Are free online courses a waste of time?

Are free online courses a waste of time?

The online education industry has soared over the past five years. According to market research group IBISWorld, it grew a whopping 18.6% between 2008 and 2013, generating $5 billion in turnover. It employs 19,464 people across 1196 businesses.

What’s driving the growth? Upskilling is a big trend since the economic crisis and the flexibility offered by online education allows more full-timers to fit learning into crammed schedules. Better technology and faster internet speeds have turned online learning into a viable option.

Not all online courses are good. Indeed, some are dodgy. In 2012, NSW Fair Trading received an average of 10 complaints a month. Most complaints were about issues such as a lack of technical support, people chasing refunds when the provider had closed down, study material that never arrived and misrepresented course accreditation.

But some are of high quality.

Online learning platforms are not new but the big change now is the development of massive open online courses (MOOCs). Free courses originating from institutions such as Harvard, Stanford and MIT are being made available through such platforms as edX and Coursera.

The University of Melbourne has become the first in Australia to offer a Coursera program.  The university’s professors take students through six-week courses on subjects including Principles of Macroeconomics, Generating the Wealth of Nations, Climate Change and Discrete Optimisation. These are free study subjects open to anyone with internet access.

Some training experts say the courses may not deliver all that participants expect.

Carmel Ackerly, the acting chief executive officer of the Australian Institute of Management (AIM), says MOOCs are good for expanding a depth of knowledge, but not much more.  
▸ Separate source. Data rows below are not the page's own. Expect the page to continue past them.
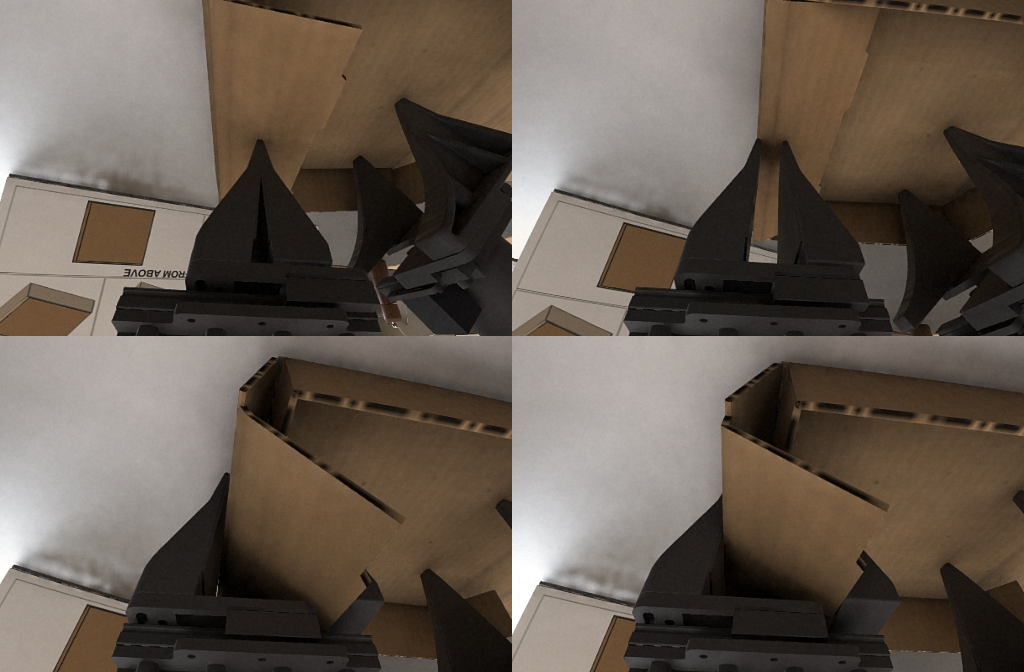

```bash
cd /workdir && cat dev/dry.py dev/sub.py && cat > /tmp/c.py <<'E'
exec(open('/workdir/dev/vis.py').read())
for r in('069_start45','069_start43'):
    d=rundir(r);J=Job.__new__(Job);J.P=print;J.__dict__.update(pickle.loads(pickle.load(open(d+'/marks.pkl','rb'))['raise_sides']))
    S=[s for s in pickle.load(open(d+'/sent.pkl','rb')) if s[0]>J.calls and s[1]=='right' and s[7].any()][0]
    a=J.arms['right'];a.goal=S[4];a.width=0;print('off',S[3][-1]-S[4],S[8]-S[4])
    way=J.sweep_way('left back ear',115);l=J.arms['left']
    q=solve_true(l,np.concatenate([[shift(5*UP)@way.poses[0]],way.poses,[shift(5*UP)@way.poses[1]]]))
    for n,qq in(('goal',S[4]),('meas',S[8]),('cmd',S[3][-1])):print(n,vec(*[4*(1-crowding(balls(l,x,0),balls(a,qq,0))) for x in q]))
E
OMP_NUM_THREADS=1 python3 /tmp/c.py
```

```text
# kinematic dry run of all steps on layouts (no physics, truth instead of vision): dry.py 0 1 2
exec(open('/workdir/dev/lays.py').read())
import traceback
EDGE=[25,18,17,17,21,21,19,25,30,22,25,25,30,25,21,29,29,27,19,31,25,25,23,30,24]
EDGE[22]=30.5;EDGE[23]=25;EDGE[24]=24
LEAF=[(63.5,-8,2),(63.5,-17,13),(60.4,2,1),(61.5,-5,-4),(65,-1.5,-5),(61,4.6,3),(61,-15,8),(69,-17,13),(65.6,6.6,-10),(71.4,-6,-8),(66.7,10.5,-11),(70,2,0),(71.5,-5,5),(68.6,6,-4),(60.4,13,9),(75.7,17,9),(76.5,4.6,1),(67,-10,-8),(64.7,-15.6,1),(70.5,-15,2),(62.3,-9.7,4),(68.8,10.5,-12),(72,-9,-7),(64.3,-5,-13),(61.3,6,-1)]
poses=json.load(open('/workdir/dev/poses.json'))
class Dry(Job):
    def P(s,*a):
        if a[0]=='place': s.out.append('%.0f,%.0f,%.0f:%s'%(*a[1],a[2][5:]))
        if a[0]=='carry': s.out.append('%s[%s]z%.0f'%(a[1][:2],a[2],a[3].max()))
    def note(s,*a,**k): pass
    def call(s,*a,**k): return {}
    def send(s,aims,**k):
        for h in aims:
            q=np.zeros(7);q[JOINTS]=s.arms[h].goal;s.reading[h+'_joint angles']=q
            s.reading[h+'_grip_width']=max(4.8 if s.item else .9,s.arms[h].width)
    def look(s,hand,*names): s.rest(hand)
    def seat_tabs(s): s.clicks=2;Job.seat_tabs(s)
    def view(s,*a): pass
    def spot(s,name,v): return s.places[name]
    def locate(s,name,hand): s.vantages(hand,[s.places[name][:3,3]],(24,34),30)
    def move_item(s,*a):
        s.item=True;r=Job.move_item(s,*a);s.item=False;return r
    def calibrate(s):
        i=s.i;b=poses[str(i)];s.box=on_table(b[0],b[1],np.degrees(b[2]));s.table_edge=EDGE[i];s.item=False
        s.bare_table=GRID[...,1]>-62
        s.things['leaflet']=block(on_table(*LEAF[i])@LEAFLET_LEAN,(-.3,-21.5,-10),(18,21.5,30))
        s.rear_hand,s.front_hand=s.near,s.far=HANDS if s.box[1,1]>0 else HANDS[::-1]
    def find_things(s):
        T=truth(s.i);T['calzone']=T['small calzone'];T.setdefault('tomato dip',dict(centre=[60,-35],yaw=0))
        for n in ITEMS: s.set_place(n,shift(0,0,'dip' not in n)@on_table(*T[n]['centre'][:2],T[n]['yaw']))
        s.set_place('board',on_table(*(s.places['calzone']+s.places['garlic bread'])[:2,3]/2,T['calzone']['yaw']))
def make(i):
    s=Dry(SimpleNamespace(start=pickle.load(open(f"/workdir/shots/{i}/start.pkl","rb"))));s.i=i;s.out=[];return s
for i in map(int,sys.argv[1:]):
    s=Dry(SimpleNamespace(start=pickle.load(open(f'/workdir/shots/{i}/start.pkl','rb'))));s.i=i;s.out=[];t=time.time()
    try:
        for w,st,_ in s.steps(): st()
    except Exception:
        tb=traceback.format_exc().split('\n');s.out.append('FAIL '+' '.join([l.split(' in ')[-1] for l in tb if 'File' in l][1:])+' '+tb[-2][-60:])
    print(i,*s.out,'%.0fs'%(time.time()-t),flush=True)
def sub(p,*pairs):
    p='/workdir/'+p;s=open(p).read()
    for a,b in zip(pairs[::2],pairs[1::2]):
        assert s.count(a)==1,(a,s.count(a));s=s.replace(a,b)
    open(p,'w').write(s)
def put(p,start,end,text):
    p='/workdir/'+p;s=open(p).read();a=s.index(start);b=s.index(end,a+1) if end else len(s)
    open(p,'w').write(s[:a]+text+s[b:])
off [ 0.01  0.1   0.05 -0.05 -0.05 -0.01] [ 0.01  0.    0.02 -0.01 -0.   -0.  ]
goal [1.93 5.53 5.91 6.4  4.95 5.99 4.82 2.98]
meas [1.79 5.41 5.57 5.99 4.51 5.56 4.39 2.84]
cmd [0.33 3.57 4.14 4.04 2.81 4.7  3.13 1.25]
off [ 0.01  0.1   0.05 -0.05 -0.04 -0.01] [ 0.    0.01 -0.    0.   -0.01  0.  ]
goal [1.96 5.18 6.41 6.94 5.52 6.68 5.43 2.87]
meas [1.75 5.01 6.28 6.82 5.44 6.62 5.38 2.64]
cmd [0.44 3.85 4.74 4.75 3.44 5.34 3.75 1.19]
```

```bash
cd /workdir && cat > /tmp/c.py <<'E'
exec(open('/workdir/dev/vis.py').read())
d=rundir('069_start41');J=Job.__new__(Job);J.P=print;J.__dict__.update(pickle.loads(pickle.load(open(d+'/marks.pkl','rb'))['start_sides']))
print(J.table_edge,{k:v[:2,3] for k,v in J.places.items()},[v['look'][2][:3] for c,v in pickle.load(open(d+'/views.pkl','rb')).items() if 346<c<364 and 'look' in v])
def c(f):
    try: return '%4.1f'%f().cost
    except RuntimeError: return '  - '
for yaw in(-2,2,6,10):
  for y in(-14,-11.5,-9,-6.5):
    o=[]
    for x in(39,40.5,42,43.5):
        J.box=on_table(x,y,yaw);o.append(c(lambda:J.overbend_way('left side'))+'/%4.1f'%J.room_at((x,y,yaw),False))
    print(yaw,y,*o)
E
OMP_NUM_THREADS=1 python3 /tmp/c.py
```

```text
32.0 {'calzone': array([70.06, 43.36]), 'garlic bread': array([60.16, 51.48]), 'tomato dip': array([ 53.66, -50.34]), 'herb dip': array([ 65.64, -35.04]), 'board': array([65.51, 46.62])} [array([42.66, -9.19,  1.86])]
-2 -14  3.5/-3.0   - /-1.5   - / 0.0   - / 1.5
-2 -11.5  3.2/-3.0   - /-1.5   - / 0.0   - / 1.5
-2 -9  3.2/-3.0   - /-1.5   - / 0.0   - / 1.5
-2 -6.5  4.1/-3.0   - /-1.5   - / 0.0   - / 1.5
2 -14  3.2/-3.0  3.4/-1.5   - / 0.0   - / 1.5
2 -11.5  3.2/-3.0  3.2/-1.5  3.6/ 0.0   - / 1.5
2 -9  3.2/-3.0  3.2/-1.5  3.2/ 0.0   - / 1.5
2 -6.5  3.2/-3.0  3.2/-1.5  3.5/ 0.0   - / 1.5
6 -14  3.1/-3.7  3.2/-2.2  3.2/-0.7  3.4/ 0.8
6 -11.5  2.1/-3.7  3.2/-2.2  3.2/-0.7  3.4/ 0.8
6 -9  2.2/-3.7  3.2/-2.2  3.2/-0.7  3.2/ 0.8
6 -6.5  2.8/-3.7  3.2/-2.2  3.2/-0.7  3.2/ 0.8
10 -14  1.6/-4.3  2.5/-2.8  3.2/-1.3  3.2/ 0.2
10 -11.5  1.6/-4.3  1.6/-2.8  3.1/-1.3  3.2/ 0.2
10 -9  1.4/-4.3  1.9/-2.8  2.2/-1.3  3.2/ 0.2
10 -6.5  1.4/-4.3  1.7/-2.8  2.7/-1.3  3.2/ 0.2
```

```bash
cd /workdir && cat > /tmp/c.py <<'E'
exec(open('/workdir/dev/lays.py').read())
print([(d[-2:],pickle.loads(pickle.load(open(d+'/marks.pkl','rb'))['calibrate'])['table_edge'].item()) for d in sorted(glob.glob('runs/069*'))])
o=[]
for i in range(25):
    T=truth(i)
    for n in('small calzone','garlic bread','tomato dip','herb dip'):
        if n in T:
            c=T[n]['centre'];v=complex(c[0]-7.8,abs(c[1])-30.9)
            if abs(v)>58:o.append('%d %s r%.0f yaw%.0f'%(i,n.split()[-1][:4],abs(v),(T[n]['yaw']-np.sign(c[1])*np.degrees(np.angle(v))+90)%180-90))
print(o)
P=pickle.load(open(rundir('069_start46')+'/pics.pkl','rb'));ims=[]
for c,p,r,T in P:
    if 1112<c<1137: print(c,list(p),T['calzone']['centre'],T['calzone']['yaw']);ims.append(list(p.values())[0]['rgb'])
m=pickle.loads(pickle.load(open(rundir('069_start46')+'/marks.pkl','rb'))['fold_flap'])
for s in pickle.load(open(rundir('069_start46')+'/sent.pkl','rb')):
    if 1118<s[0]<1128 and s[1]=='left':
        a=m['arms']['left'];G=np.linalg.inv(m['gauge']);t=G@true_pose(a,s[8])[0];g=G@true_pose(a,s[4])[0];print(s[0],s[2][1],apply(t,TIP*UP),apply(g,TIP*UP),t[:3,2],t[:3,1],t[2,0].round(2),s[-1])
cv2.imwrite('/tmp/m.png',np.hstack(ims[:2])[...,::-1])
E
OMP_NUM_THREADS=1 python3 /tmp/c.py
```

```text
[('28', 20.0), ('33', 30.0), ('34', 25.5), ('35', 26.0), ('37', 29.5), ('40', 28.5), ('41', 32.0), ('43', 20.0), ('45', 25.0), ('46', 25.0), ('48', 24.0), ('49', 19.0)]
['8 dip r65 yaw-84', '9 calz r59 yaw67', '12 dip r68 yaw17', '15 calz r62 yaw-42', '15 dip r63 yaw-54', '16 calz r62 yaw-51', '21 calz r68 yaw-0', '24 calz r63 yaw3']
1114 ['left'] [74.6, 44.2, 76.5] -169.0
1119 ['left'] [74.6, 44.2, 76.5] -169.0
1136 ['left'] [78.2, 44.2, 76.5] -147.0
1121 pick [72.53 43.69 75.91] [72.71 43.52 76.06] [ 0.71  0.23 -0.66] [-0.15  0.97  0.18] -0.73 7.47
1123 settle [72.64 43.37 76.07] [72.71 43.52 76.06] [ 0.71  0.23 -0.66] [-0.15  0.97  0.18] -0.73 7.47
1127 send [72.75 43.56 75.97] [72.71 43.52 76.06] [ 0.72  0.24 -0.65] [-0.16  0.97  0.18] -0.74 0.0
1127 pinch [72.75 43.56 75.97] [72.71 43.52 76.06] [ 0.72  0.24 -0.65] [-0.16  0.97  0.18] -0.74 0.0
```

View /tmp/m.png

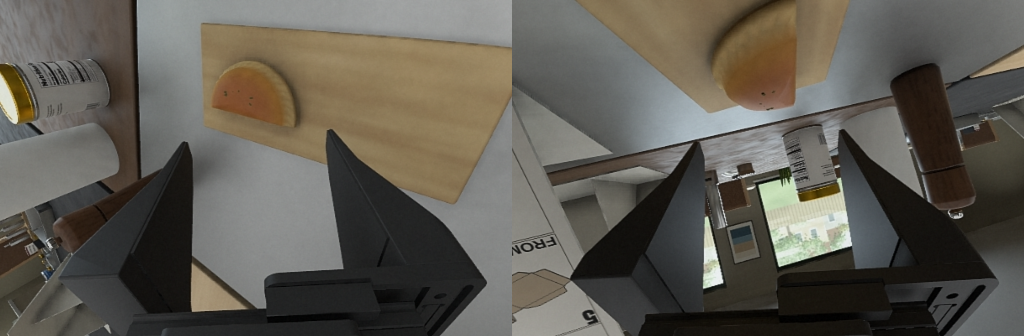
“They are not highly recognised,’’ Ackerly says. “Even the universities that are putting them up are doing it more as a marketing tool. Where they do add value is when they give people an informed view of how to pick courses or understand topics a bit more. It’s a branding exercise.

“They would be very useful in things like continuing professional development but if you’re looking at these to provide you with a solid foundation in learning, you probably won’t get it.”

Ackerly says they can have a lasting impact, but they need to be followed up in a more formal class setting with social interaction, conversation and case studies that come with a formal study program. MOOCs don’t have that.

“They’re a good refresher. They’re a good way to supplement your learning. They’re certainly a way to start your learning and think about exploring a topic or to have a look at things differently but they are certainly not the end of your learning,’’ she says.

“If what you’re looking for is a piece of paper or qualification to build your career on, these courses won’t give you that. They give you learning to enhance it and contribute to it but certainly not everything.”

As a major training organisation, the AIM offers online courses in areas such as project management and leadership. But people doing it are required to do an assessment that is not online. And even then, they don’t get a qualification. “If you are successful, you would get recognition for a subject towards a qualification,” she says.

Professor Roy Green from UTS Business School says UTS is doing a study looking at the potential impact of MOOCs.

He believes there is no way the free courses will ever offer anything close to a degree. “No eminent university is going to dilute its brand by offering degrees to hundreds of thousands of people,’’ Green says. “They are just going to offer certificates on completion.”

He says such courses suit people pursuing personal interests. “For undergraduate programs, MOOCs will make probably less impact than for post graduate and vocational training where people are time-poor and they are not so interested necessarily in the degree qualification but they are interested in broadening and deepening their knowledge,’’ he says.

“They may not be particularly interested in the qualification; they’re interested in the content. Those who are interested in the qualification will go to their local university offering an MBA or postgraduate qualification of some kind.”

The same principle applies to quality online courses including Open University Australia.

So far, employers are still looking for formal qualifications when hiring.

Ian Campbell, managing director of publicly-listed industrial conglomerate, GUD, puts it bluntly. “It’s like someone having a degree from the University of Samoa,’’ Campbell says. “Where is the credibility?

“I think CEOs really look to the brand. If you have a degree, or you’ve done a degree online from Monash, they would be equally as well regarded. An online degree from RMIT has the same weight as someone who has actually spent the time on campus.

“But from some obscure online provider, I don’t think it would hold a lot of water.”

But what about something like Coursera offered by an elite university? “The fact that it has a sub-brand is a bit of worry to me,’’ he says. “Unless I knew the credentials of the course provider, I would be a bit suspect.”

Nonetheless, free online education will continue to grow. For the moment, the value lies in the way they can expand our understanding of certain subjects: a beginning, not an end.